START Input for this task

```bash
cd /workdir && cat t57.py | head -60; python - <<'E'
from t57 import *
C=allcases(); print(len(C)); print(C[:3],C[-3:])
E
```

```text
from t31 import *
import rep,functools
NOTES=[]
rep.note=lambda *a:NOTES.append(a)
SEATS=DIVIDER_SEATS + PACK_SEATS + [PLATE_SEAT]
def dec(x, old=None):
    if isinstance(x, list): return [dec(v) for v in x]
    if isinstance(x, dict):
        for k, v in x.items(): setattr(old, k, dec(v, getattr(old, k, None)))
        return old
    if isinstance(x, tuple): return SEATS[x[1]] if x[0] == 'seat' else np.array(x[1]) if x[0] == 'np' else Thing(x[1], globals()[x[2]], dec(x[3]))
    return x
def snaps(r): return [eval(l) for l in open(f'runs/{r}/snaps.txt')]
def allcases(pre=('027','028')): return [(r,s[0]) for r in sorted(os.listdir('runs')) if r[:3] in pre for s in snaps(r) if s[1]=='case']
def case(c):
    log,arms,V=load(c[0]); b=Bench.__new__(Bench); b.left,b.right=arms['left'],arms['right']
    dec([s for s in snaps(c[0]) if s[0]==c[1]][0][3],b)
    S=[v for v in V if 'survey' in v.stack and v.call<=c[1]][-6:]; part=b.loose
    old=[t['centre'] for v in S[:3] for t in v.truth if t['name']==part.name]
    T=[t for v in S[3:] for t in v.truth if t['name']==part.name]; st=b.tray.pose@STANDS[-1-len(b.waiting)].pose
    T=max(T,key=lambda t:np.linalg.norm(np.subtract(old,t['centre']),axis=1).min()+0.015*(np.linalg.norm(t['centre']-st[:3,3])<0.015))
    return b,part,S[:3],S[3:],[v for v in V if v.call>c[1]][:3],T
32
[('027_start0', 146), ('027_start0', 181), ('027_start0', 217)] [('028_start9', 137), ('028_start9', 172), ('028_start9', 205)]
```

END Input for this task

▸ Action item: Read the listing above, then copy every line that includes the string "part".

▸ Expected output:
    S=[v for v in V if 'survey' in v.stack and v.call<=c[1]][-6:]; part=b.loose
    old=[t['centre'] for v in S[:3] for t in v.truth if t['name']==part.name]
    T=[t for v in S[3:] for t in v.truth if t['name']==part.name]; st=b.tray.pose@STANDS[-1-len(b.waiting)].pose
    return b,part,S[:3],S[3:],[v for v in V if v.call>c[1]][:3],T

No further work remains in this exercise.